Professional Wrestling
- The WWE actually subverted this at least once. The storyline was that Booker T was dodging "Stone Cold" Steve Austin, and wouldn't give him a match, so Austin would follow Booker around through his everyday life and beat him up wherever he caught up to him, since he couldn't do it in the ring. So, we get to see Booker T in confession, pouring his soul out... and guess who happens to be masquerading as the priest? Cue one of the most sacrilegious brawls in WWE history, as Stone Cold and Booker T fight all around the church, breaking various holy objects over each other's head and shoulders.
Stand-Up Comedy
- George Carlin, on his 1972 album Class Clown, mentions that, as a child, he could do spot-on impressions of all the priests at his school, and evinces a wistful regret that he never got a chance to sneak into a confessional and perform them. He presumes, reasonably enough, that any confessions he heard, as long as they were sincere (and the assigned penances performed), would have been legitimate, and the sinners duly forgiven.
Web Comnics
Western Animation
Video Games
Mixed
- This trope pops up a lot in Chrono Crusade fanfiction, with both a real priest on the other side and someone that isn't. There are scenes with everything from Chrono, er, having "fun" with Rosette while she's in a confessional with Father Remington, to Chrono going into a confessional and being shocked to discover the priest on the other side is really Aion. Occasionally the trope is played straight, too, as part of Christianity is Catholic embellishments (even though the denomination of the Order is kept pretty vague in canon).

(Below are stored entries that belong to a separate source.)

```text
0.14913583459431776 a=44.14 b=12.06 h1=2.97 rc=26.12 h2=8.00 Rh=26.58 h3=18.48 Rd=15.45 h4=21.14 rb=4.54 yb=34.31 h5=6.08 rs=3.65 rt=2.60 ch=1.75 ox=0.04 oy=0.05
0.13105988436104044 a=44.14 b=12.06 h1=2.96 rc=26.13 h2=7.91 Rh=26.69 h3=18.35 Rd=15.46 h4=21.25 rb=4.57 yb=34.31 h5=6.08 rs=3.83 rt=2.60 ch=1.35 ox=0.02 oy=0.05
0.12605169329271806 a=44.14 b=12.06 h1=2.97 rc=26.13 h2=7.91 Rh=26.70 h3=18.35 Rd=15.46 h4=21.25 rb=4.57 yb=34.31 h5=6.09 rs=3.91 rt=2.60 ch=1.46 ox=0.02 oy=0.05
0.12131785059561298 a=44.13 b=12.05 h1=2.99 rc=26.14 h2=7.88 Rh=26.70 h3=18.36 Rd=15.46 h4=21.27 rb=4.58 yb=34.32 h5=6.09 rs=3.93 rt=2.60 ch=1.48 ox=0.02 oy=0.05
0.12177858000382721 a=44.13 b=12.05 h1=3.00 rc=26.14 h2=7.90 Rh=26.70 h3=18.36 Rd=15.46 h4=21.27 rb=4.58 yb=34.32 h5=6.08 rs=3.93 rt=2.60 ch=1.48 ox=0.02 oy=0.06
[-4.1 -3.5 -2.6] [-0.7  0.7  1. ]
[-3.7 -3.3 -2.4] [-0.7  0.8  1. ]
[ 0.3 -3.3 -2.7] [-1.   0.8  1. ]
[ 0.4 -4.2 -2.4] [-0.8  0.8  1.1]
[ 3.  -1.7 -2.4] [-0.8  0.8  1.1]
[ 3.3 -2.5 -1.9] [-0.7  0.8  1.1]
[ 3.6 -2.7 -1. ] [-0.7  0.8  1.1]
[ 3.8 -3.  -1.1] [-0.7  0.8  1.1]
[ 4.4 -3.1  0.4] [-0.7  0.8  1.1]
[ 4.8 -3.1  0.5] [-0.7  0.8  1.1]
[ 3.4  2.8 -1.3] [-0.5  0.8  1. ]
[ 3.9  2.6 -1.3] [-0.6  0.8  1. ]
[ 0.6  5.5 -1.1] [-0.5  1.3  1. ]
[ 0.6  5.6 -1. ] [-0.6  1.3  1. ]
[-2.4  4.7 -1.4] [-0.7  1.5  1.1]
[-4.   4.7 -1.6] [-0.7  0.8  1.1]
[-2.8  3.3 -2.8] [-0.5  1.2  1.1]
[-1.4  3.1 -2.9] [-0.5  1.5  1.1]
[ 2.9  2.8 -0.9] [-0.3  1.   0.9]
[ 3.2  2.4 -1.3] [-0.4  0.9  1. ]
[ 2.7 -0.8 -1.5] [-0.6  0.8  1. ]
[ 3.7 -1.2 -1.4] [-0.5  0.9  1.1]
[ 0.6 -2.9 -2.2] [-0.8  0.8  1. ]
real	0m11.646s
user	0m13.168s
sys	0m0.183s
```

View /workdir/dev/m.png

- Fulbert from French Sci Fi novel Malevil brings confession back to the After the End World War III survivors. It's almost certain he was not an ordained priest from before the war, but he clearly has Became The Mask and is now a very real and dangerous priest. As such, Emmanuel refuses to confess to him, and Fulbert is not pleased.
- The song "Confessional" by Raine Maida plays with this trope with the singer listing off a series of transgressions with a chorus that begins "these are my confessions" with Ominous Chanting in the background. The song doesn't actually state if the singer is actually in a confessional, however, despite the religious motifs.